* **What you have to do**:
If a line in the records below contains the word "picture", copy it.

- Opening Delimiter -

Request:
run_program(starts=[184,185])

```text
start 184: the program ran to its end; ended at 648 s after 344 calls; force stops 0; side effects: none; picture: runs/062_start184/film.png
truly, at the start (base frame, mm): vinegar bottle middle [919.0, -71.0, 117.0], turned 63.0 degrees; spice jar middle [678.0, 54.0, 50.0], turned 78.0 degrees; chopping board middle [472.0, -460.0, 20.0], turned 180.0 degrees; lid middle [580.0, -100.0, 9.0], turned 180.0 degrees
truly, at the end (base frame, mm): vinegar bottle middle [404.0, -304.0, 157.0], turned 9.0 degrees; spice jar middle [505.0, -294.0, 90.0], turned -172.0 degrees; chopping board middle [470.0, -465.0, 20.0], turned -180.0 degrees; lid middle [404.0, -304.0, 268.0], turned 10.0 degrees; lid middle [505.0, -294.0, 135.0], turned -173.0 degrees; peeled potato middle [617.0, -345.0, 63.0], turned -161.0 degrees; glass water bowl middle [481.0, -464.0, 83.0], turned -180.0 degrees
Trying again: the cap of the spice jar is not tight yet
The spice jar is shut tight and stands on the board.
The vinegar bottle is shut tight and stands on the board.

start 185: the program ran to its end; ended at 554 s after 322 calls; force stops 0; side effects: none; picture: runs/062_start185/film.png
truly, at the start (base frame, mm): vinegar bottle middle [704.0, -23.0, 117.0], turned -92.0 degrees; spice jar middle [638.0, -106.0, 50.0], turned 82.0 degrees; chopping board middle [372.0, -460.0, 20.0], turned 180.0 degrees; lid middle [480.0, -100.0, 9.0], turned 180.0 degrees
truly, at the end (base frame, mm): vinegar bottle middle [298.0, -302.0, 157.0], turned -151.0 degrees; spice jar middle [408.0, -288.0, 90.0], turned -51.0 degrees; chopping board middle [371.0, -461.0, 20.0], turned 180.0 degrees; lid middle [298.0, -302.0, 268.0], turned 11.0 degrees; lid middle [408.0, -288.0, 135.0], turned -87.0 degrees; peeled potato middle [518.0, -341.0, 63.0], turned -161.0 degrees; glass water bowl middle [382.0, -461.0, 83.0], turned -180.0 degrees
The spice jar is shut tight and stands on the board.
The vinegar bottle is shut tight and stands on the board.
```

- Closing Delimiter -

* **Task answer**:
start 184: the program ran to its end; ended at 648 s after 344 calls; force stops 0; side effects: none; picture: runs/062_start184/film.png
start 185: the program ran to its end; ended at 554 s after 322 calls; force stops 0; side effects: none; picture: runs/062_start185/film.png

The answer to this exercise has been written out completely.